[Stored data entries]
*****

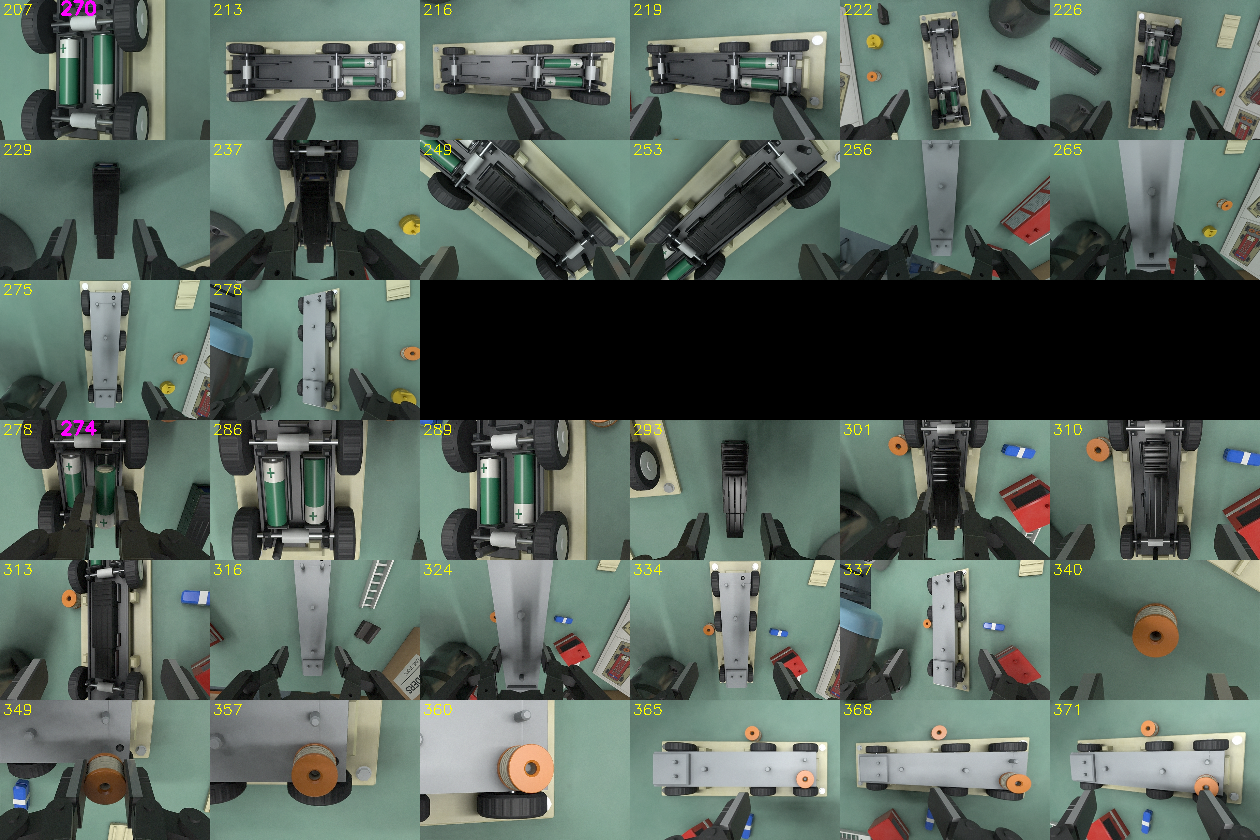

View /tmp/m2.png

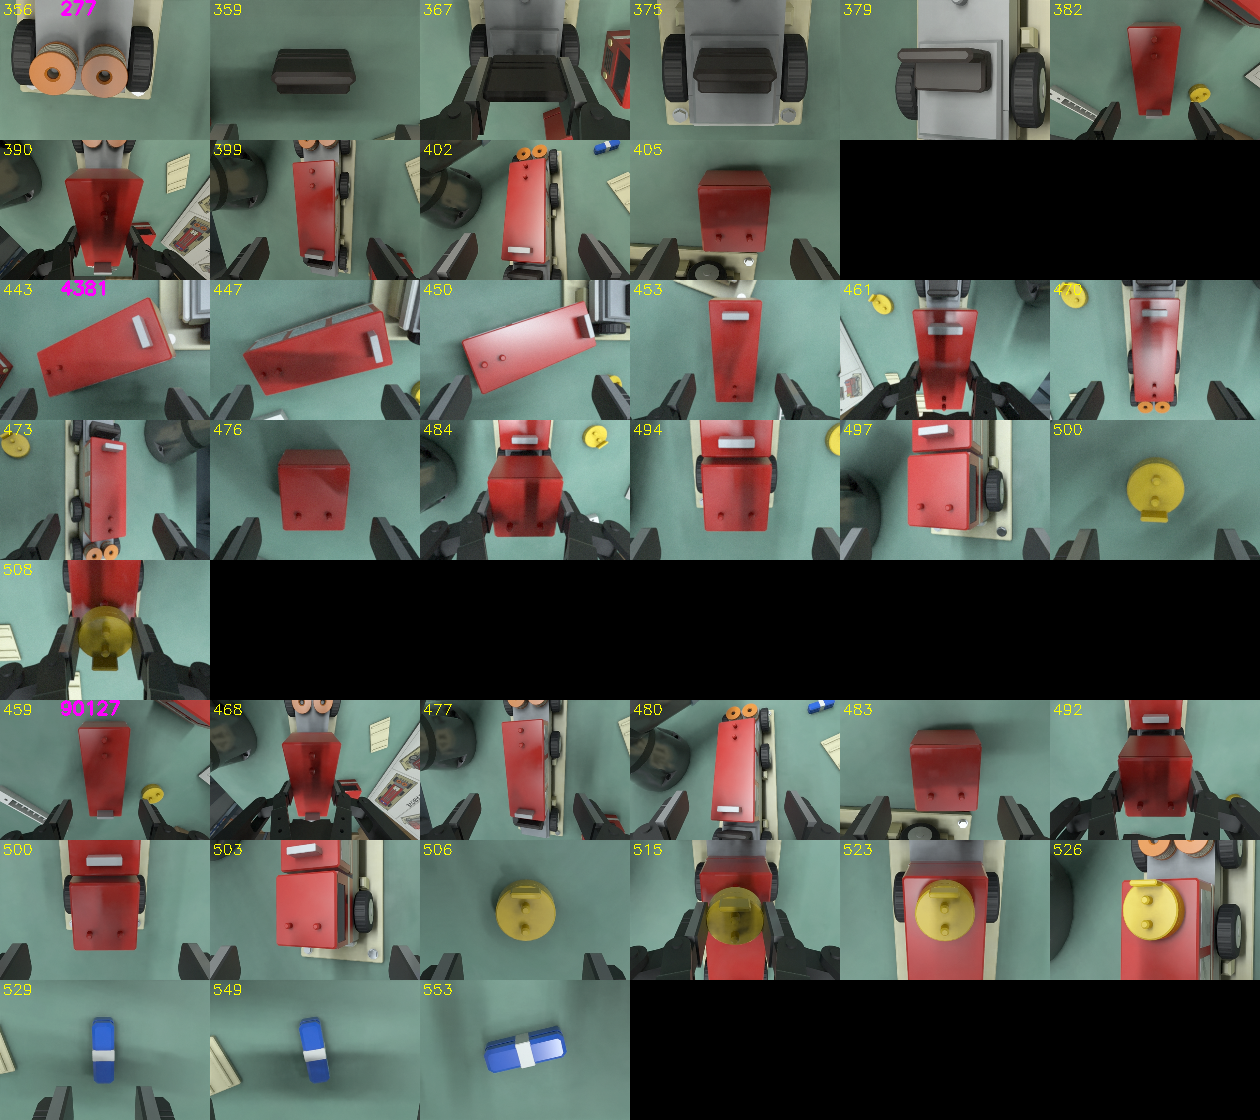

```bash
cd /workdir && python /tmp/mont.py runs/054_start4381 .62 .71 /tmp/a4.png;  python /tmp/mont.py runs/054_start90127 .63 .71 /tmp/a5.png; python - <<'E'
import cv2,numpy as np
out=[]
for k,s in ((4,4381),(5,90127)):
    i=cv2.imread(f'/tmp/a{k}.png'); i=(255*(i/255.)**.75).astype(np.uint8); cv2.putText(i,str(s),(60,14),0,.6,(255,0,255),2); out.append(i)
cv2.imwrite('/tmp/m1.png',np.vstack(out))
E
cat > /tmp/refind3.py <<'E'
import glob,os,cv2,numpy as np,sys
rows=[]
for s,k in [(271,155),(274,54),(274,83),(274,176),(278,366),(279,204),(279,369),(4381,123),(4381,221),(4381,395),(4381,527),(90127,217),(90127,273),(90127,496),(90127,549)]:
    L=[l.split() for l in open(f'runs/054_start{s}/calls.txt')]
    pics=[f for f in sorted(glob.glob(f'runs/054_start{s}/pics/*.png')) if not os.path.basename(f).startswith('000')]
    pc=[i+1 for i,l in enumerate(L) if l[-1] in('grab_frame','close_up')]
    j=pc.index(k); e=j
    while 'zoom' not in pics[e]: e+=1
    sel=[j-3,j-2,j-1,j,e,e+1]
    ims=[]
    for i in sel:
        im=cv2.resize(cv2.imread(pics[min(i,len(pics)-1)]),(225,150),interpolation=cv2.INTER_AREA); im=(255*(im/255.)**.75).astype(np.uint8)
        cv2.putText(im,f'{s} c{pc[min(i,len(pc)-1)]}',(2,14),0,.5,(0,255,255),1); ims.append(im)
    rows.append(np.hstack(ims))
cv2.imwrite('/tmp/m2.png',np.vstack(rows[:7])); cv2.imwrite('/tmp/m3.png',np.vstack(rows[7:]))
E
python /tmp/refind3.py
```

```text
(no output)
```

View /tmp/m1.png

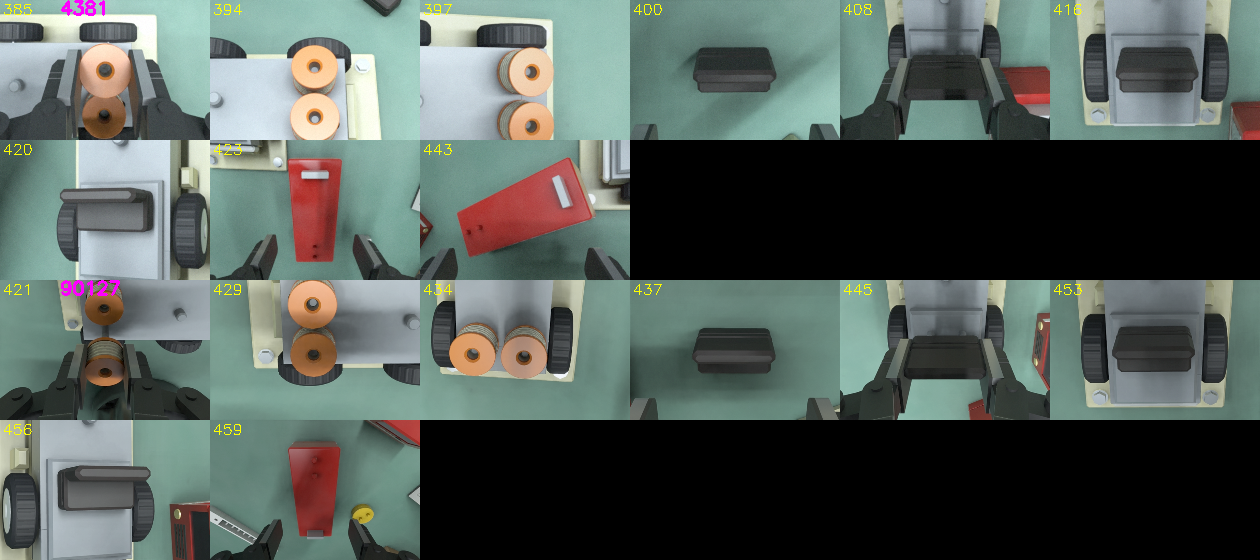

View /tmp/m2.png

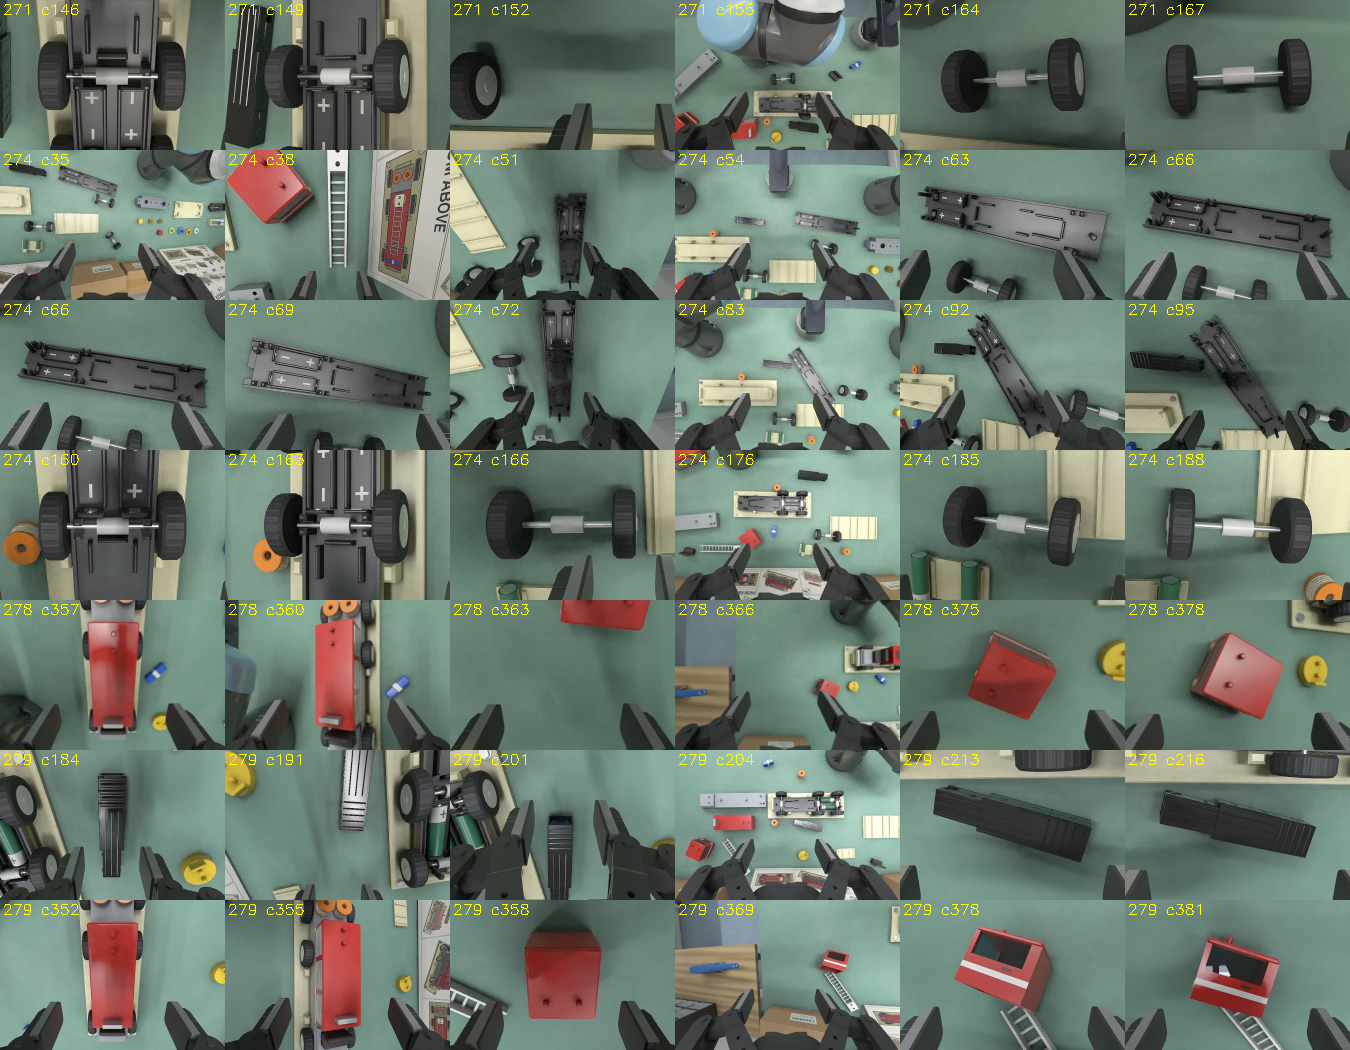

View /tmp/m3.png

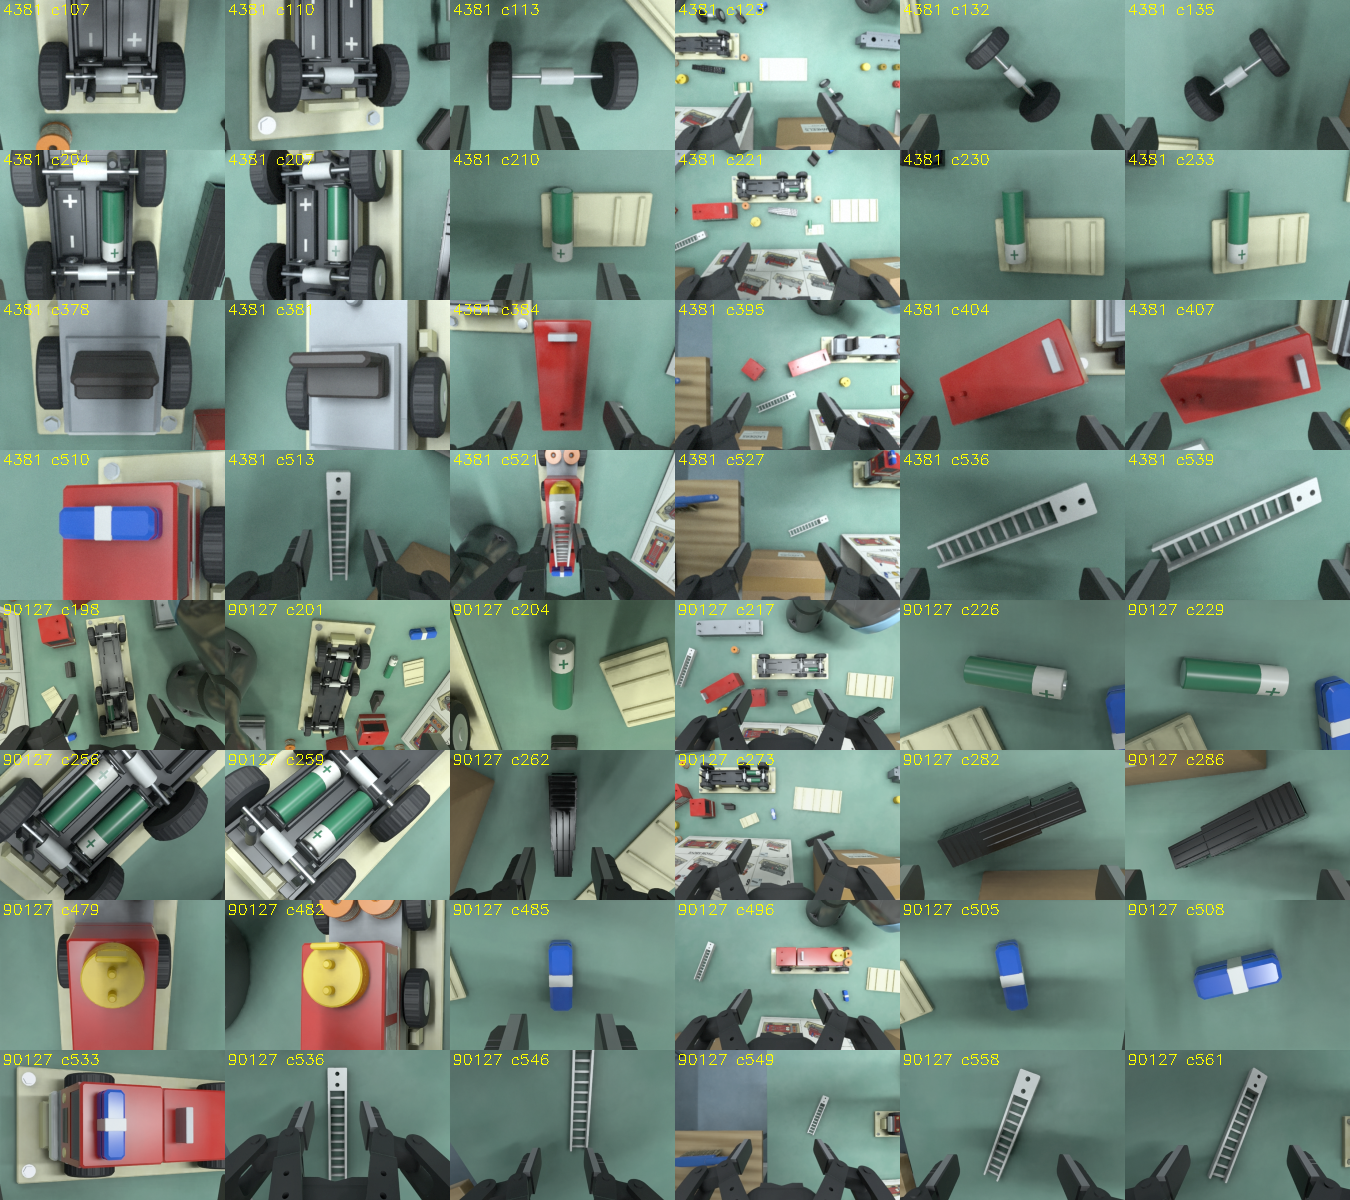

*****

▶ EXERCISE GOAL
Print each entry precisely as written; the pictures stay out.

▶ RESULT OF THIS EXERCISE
View /tmp/m2.png


```bash
cd /workdir && python /tmp/mont.py runs/054_start4381 .62 .71 /tmp/a4.png;  python /tmp/mont.py runs/054_start90127 .63 .71 /tmp/a5.png; python - <<'E'
import cv2,numpy as np
out=[]
for k,s in ((4,4381),(5,90127)):
    i=cv2.imread(f'/tmp/a{k}.png'); i=(255*(i/255.)**.75).astype(np.uint8); cv2.putText(i,str(s),(60,14),0,.6,(255,0,255),2); out.append(i)
cv2.imwrite('/tmp/m1.png',np.vstack(out))
E
cat > /tmp/refind3.py <<'E'
import glob,os,cv2,numpy as np,sys
rows=[]
for s,k in [(271,155),(274,54),(274,83),(274,176),(278,366),(279,204),(279,369),(4381,123),(4381,221),(4381,395),(4381,527),(90127,217),(90127,273),(90127,496),(90127,549)]:
    L=[l.split() for l in open(f'runs/054_start{s}/calls.txt')]
    pics=[f for f in sorted(glob.glob(f'runs/054_start{s}/pics/*.png')) if not os.path.basename(f).startswith('000')]
    pc=[i+1 for i,l in enumerate(L) if l[-1] in('grab_frame','close_up')]
    j=pc.index(k); e=j
    while 'zoom' not in pics[e]: e+=1
    sel=[j-3,j-2,j-1,j,e,e+1]
    ims=[]
    for i in sel:
        im=cv2.resize(cv2.imread(pics[min(i,len(pics)-1)]),(225,150),interpolation=cv2.INTER_AREA); im=(255*(im/255.)**.75).astype(np.uint8)
        cv2.putText(im,f'{s} c{pc[min(i,len(pc)-1)]}',(2,14),0,.5,(0,255,255),1); ims.append(im)
    rows.append(np.hstack(ims))
cv2.imwrite('/tmp/m2.png',np.vstack(rows[:7])); cv2.imwrite('/tmp/m3.png',np.vstack(rows[7:]))
E
python /tmp/refind3.py
```

```text
(no output)
```

View /tmp/m1.png


View /tmp/m2.png


View /tmp/m3.png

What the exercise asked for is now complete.